“What do you think?” Inaya plopped down beside me, handing me a sheet of paper. I took it and looked it over. The handwriting was distinctly hers, all hard lines and none of the amokeshá I’d spent years learning. It was offensively plain, and I scowled.
“Don’t look like that,” said Inaya, recognizing my face.
“I can’t help it! Your handwriting is vulgar,” I told her. She hit me with a pillow.
“You didn’t even point the stress,” I taunted. “How many times do I have to tell you? Either learn the amokeshá or point the strEEP!” I trailed off as she grabbed me by the waist and started tickling me.
“Admit my handwriting’s pretty!”
“You — ahh! — couldn’t make me if you put me on the rack!” I shot back, trying to wrestle free. She pinned me on my back.
“That can be arranged, you little elitist!” she growled, panting from the exertion.
“S’a matter of honor!” I protested, my face buried in the pillows.
Inaya smacked my bottom and I yelped. “Scribes!” she exclaimed with exasperation, as she let me up. I stuck out my tongue.
“Shoulda thought of that before you went and married one!”
“Mrrr.” Inaya pulled me into her arms, resting her head on my shoulders from behind and nuzzling my neck.
“Aww, giving up already?” I teased.
“I’m tired!” said Inaya. “I spent half the day walking the Amarashis around the palace. Iloma didn’t shut up once!”
“You poor thing,” I said, kissing her on the cheek.
“Are you even gonna read it?” said Inaya, slipping her hands under my robes.
“The poem! Or are you gonna spend all night heckling my writing?”
“All right, all right.” I picked up the sheet from where it had fallen and forced myself to parse the rough glyphs Inaya had scratched down. “Flowers aren’t usually your thing,” I said, glancing through the first few lines. “You’re usually so much more vulgar.”
Inaya giggled. “Do you think Lord Sokakame enjoyed the one I wrote him last month?”
“I think we’re lucky you didn’t cause a civil war.”
“Flatterer! Anyway, he deserved it after the thing with all the snakes.”

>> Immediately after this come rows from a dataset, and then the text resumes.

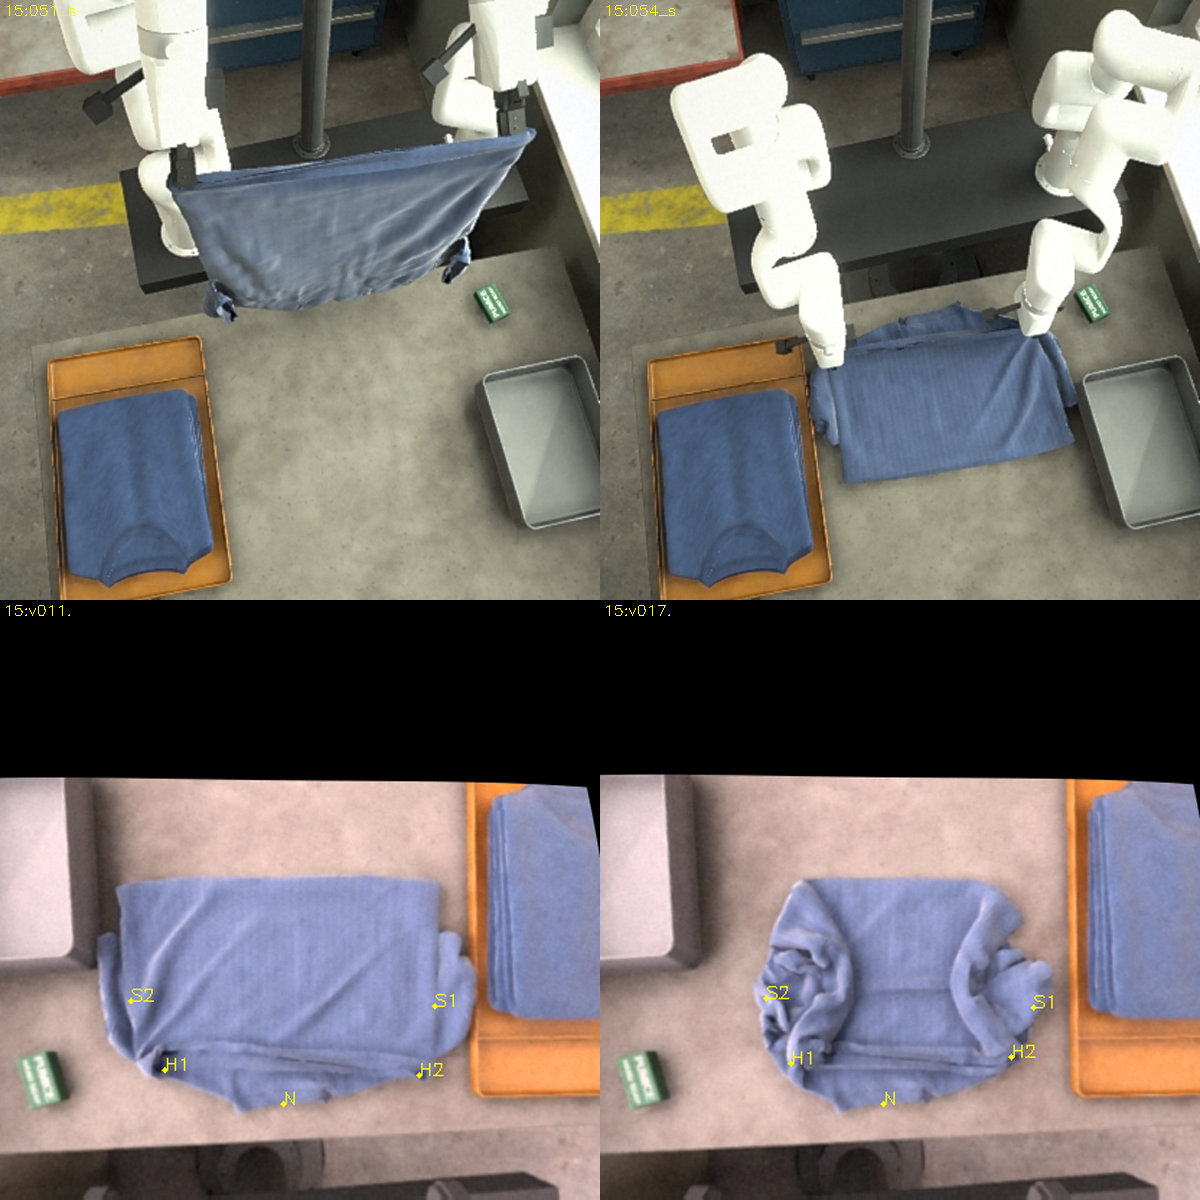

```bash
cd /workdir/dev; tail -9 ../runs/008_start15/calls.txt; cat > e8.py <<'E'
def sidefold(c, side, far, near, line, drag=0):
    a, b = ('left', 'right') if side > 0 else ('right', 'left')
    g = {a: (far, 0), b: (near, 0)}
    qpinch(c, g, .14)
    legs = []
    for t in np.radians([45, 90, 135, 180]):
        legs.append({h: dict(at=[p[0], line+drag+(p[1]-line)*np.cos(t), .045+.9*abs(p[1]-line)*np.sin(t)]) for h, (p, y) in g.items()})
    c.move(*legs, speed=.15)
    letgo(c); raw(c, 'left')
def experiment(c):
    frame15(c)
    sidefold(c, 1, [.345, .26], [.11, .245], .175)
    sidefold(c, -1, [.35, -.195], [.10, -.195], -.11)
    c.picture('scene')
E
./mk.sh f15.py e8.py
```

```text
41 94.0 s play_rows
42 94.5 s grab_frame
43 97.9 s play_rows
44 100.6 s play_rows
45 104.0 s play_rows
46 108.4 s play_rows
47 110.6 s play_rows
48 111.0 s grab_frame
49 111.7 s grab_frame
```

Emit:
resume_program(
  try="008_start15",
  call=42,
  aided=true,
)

“Okay, yes, he did, but still.”
I used to take dictation for nobles with poetry a lot. Most scribes did. We’d get together at the pub sometimes in the evenings and read them out loud, trying to one-up each other with how awful they were. Inaya’s poetry, thank Meraya, was nothing like that. Her handwriting might be abominable but at least she knew how to put words together to say something meaningful, even if it was just a long-winded “I think you’re hot, let’s fuck.”
“I think it’s adorable,” I said.
“Yay!” She squeezed my breasts, and I blushed.
“Just promise me you’ll let me make a proper copy. I don’t want to inflict your handwriting on the poor girl. Ow!” Inaya had pinched my nipple.
“Fine, but only because it’s from both of us,” groused Inaya.